Too bad it can't tell the difference between people who hate blacks and people who support the traditional definition of marriage.

Tony-Perkins,-President-of-the-Family-Research-Council-Getty-Images.jpg
Tony Perkins, president of the Family Research Council, speaks at a press conference following the shooting.
(Getty Images)
The SPLC's promiscuous labeling of organizations it disagrees with as "hate groups" came to the fore last week when someone tried to shoot up one of its targets.

You may not have heard that an armed assailant stormed the offices of the Family Research Council. That's because the assailant was a gay-rights activist and the assailed was an organization devoted to social-conservative causes.

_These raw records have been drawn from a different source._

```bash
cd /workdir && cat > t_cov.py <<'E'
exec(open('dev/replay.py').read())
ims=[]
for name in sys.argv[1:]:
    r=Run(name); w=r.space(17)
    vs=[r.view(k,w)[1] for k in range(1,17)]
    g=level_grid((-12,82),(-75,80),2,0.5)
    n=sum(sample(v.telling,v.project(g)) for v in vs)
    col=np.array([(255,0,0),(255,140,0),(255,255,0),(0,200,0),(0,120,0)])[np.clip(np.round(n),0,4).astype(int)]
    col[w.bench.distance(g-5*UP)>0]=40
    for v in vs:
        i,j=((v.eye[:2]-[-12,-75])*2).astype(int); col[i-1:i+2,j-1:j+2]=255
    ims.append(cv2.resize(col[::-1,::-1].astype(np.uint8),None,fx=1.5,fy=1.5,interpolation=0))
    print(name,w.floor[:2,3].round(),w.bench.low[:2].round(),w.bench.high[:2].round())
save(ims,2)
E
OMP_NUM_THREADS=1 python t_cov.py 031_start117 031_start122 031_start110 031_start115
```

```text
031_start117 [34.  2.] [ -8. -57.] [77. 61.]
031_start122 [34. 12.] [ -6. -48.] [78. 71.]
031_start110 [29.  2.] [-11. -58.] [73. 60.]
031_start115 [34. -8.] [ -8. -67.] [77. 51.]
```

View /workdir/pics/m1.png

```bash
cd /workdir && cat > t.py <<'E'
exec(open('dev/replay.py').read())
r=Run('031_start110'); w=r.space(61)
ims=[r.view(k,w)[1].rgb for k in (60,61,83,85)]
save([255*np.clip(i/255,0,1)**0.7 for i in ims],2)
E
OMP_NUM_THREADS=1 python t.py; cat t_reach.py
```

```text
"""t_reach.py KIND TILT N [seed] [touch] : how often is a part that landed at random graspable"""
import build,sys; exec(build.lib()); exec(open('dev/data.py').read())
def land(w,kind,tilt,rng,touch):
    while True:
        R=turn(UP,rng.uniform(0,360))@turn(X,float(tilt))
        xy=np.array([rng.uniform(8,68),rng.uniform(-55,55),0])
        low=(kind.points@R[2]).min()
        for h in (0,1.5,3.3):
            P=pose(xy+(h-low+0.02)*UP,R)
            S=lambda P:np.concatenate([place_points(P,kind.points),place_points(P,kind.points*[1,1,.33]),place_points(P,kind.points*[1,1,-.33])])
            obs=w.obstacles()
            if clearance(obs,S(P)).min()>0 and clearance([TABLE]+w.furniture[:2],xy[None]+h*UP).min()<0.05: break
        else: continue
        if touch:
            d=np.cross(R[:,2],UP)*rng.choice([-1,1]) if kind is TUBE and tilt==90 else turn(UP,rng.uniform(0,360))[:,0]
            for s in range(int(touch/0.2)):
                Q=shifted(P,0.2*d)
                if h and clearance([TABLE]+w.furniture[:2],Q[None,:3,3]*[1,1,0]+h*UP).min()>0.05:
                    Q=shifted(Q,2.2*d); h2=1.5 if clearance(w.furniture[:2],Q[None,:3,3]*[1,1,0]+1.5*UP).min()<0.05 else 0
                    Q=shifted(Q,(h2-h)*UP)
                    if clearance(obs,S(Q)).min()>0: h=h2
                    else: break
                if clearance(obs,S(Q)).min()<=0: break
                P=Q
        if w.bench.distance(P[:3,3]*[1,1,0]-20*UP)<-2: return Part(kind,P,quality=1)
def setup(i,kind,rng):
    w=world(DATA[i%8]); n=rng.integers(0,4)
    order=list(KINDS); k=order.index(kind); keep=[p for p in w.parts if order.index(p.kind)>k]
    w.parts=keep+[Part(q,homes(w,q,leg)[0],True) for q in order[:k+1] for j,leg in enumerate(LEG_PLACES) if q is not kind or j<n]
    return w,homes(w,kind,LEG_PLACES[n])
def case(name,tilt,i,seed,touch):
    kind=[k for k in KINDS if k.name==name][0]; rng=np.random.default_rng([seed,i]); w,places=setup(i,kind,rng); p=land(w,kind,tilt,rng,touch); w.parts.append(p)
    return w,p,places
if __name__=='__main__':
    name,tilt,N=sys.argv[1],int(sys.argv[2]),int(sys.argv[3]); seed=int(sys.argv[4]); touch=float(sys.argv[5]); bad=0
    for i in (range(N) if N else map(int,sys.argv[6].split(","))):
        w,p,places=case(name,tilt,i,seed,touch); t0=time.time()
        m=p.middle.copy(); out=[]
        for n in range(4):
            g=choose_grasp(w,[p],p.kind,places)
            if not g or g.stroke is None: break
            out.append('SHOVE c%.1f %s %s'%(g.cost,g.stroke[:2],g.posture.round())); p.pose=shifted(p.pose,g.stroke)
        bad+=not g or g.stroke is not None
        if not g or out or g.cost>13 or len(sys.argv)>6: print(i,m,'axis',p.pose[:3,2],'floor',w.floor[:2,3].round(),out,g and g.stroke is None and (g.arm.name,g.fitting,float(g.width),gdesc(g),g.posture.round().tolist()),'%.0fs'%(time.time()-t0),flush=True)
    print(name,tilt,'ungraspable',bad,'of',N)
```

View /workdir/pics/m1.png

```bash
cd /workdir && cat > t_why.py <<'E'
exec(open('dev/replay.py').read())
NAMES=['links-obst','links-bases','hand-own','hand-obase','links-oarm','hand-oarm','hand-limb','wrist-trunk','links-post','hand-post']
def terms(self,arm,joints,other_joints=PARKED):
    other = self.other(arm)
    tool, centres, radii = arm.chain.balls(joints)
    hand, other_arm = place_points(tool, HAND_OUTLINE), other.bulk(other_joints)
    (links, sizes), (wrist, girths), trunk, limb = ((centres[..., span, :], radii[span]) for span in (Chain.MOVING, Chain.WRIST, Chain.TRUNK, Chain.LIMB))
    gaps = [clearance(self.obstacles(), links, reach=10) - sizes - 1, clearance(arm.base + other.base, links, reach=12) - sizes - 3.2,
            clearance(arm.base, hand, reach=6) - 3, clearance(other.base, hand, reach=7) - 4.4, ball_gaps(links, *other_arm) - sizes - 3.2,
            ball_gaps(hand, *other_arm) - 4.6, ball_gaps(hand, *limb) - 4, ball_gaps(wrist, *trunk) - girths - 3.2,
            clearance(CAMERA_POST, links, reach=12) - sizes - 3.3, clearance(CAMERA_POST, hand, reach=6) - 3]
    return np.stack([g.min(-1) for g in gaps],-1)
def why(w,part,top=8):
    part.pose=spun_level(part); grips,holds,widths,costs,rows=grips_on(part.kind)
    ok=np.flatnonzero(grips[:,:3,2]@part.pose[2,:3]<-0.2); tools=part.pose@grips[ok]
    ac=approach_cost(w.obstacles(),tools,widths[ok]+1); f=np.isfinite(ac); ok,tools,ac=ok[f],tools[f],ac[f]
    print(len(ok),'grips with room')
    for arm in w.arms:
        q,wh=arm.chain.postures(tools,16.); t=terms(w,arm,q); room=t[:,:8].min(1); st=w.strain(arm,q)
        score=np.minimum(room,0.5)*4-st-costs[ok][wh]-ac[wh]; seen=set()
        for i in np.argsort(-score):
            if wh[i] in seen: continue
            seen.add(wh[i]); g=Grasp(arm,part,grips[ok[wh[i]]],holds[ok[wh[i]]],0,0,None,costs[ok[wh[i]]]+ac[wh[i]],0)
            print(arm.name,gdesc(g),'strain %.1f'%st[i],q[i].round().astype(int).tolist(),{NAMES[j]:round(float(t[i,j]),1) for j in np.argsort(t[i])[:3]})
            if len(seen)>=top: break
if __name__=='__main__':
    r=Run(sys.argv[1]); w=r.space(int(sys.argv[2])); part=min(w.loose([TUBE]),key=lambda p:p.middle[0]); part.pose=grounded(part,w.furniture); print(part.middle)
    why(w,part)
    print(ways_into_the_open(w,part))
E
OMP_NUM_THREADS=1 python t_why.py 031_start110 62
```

If circumstances had been reversed, you'd know. If a gun-toting Family Research Council volunteer had burst into the headquarters of the Human Rights Campaign, "60 Minutes" would already have done its hard-hitting feature on right-wing terrorism.

The SPLC calls the Family Research Council a "hate group." This puts it in the same league as the True Invisible Empire Knights of the Ku Klux Klan, the Aryan Nation, the Supreme White Alliance, the Old Glory Skinheads and, of course, the American Nazi Party.

As they ask in kindergarten, which of these things isn't like all the others? The home page of the Aryan Nation features an appeal to "white Americans" to fight anti-white genocide in South Africa, along with a photo of Nelson Mandela standing next to "the Jew Joe Slovo."

The home page of the Family Research Council has a tab to learn more about "Marriage, Family, & Sexuality."

A man named Floyd Corkins allegedly showed up at the Family Research Council carrying a bag of Chick-fil-A sandwiches and a 9 mm and said, "I don't like your politics" before shooting an unarmed guard who managed to subdue him (the guard is recovering).

Corkins volunteers at a gay community center. According to an FBI affidavit, his parents "informed the FBI Special Agents that Corkins has strong opinions with respect to those he believes do not treat homosexuals in a fair manner."

Obviously.

The head of the Family Research Council, Tony Perkins, said the SPLC had given Corkins "a license to shoot." This goes too far. Nothing the SPLC does sanctions violence, and Corkins' alleged crime is his responsibility and his alone.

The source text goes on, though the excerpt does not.